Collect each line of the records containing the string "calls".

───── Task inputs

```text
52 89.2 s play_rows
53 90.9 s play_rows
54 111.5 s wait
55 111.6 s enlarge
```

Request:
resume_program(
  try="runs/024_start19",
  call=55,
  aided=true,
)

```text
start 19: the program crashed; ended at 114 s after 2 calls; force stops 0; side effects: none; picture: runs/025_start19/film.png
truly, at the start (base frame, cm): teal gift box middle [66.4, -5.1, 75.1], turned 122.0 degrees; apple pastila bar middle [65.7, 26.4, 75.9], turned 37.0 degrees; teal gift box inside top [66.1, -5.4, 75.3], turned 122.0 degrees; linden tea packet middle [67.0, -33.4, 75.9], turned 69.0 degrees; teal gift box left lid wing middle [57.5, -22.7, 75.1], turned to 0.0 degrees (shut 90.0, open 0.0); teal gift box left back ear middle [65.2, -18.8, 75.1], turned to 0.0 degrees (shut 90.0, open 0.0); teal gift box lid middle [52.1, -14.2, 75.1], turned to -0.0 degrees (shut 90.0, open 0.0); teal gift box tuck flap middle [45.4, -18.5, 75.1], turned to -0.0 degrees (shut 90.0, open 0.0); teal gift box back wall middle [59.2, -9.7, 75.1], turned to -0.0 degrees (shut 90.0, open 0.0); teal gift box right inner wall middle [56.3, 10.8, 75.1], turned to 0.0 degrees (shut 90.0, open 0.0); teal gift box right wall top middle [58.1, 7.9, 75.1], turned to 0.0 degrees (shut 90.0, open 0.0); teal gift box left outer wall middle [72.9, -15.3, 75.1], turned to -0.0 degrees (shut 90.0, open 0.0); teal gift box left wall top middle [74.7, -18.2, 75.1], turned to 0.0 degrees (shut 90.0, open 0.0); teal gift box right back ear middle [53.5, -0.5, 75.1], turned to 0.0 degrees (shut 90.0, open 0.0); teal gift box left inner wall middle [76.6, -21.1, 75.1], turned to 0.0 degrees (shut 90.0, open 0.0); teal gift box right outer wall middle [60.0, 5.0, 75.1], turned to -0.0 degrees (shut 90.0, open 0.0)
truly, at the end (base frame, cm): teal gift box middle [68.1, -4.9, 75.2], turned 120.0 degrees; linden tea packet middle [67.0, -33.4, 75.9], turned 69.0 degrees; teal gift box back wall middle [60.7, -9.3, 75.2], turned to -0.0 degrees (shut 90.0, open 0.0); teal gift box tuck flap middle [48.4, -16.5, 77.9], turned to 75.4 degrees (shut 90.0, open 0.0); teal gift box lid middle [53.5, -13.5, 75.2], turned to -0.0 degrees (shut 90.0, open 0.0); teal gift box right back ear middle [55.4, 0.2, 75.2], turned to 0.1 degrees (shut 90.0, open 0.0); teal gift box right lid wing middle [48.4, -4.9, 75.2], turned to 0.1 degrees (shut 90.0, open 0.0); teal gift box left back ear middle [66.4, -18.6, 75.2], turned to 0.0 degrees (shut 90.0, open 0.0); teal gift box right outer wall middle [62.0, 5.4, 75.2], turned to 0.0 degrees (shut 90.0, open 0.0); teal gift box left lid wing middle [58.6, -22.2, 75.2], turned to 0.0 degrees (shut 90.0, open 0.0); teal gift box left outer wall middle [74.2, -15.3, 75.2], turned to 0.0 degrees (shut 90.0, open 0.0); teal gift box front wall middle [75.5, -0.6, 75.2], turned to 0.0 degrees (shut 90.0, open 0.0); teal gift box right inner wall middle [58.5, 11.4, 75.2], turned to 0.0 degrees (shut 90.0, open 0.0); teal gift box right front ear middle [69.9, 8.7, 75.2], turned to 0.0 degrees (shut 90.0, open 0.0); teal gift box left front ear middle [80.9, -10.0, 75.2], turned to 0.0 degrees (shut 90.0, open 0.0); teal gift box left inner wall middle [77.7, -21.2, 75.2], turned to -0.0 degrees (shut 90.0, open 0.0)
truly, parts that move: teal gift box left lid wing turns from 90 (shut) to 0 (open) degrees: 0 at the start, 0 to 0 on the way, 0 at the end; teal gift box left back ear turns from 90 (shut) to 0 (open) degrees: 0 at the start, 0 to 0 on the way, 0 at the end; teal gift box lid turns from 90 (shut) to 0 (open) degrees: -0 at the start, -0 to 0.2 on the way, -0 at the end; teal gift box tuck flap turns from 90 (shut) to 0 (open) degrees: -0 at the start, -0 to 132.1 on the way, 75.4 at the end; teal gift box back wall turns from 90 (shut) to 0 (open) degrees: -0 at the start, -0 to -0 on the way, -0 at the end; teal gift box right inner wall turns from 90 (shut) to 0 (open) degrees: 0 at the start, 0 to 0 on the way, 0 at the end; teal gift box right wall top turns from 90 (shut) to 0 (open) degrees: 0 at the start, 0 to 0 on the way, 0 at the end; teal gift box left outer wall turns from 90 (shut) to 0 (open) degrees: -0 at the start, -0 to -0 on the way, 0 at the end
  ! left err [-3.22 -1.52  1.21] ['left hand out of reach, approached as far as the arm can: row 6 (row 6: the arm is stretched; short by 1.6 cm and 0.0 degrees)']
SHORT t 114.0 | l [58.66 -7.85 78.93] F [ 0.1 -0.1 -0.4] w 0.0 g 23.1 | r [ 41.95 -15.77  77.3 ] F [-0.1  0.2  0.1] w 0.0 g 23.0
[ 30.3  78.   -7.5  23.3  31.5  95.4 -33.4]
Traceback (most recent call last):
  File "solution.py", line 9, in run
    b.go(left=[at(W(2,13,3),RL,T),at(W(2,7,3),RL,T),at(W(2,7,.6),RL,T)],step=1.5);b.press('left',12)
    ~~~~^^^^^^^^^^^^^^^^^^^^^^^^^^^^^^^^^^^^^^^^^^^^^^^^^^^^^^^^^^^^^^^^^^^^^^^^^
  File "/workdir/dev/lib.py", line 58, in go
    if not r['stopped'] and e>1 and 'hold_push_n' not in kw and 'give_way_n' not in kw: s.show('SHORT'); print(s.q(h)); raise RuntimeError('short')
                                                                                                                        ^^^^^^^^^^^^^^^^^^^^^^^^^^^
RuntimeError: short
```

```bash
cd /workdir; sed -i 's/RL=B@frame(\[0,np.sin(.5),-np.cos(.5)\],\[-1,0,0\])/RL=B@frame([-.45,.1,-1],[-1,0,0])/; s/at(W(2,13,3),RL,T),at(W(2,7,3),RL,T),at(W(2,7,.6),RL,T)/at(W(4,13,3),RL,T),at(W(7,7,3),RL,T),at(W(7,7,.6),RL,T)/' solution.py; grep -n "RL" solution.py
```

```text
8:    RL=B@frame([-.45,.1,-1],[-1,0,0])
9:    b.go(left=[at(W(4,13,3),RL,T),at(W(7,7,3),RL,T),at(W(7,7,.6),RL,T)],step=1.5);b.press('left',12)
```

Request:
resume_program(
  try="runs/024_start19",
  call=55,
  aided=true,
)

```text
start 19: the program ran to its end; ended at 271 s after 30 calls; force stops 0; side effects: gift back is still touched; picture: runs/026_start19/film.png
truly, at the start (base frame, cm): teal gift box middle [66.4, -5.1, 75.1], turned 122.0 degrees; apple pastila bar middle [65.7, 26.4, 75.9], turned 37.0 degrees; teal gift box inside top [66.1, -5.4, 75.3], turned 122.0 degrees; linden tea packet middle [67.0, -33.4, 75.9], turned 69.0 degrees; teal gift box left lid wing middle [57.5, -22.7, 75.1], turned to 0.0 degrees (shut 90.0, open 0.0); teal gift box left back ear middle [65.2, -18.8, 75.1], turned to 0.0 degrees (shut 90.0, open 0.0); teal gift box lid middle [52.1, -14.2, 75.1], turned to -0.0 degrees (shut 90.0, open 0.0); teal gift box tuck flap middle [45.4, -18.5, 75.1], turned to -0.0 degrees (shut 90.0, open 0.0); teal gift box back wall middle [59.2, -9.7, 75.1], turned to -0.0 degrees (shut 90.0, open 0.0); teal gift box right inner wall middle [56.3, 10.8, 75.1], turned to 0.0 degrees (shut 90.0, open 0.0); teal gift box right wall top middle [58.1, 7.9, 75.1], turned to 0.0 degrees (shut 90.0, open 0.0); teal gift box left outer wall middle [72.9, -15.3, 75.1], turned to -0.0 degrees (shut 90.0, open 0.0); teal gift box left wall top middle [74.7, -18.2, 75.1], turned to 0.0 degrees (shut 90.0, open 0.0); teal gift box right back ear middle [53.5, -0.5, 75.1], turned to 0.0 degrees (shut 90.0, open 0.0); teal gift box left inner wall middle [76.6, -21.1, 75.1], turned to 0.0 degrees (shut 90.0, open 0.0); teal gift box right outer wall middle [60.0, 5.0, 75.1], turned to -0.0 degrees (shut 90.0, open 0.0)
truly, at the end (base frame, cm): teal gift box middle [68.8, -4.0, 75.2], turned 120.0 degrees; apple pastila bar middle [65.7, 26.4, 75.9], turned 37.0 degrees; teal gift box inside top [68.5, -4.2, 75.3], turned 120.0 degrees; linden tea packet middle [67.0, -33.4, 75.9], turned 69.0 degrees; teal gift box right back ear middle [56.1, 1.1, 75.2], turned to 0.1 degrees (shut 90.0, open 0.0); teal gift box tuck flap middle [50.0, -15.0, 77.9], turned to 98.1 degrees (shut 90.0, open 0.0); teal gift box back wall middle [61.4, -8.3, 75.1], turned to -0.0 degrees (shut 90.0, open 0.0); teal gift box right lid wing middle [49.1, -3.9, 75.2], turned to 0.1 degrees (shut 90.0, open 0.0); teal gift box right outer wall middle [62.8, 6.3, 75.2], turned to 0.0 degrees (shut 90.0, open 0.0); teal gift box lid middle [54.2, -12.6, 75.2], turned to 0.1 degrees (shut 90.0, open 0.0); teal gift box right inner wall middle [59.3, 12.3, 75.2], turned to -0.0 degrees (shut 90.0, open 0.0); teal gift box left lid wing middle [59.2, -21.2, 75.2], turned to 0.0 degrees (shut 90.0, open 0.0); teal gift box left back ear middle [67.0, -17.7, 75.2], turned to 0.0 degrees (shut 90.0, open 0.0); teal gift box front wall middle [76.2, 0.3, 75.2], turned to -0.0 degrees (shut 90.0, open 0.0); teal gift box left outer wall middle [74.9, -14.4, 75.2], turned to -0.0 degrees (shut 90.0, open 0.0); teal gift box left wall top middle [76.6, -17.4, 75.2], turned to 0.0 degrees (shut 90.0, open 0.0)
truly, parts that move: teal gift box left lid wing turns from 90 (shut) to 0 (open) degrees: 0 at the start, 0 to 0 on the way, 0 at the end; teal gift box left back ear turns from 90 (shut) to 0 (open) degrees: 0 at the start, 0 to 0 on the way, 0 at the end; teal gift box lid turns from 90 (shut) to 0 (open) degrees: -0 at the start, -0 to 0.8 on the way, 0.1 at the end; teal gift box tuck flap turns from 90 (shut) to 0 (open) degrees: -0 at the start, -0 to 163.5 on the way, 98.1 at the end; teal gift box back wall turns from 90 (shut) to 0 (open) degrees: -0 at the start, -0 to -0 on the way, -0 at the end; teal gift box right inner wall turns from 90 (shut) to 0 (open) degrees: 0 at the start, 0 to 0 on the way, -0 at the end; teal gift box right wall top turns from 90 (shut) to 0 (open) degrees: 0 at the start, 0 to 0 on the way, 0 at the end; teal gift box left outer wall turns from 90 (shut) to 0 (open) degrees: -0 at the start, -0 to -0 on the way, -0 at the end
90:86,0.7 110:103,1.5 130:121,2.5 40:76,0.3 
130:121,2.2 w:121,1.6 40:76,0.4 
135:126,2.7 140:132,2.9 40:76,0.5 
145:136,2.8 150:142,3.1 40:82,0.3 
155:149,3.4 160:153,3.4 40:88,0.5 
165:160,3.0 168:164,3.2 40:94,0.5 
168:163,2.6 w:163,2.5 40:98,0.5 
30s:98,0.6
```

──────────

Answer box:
start 19: the program crashed; ended at 114 s after 2 calls; force stops 0; side effects: none; picture: runs/025_start19/film.png
start 19: the program ran to its end; ended at 271 s after 30 calls; force stops 0; side effects: gift back is still touched; picture: runs/026_start19/film.png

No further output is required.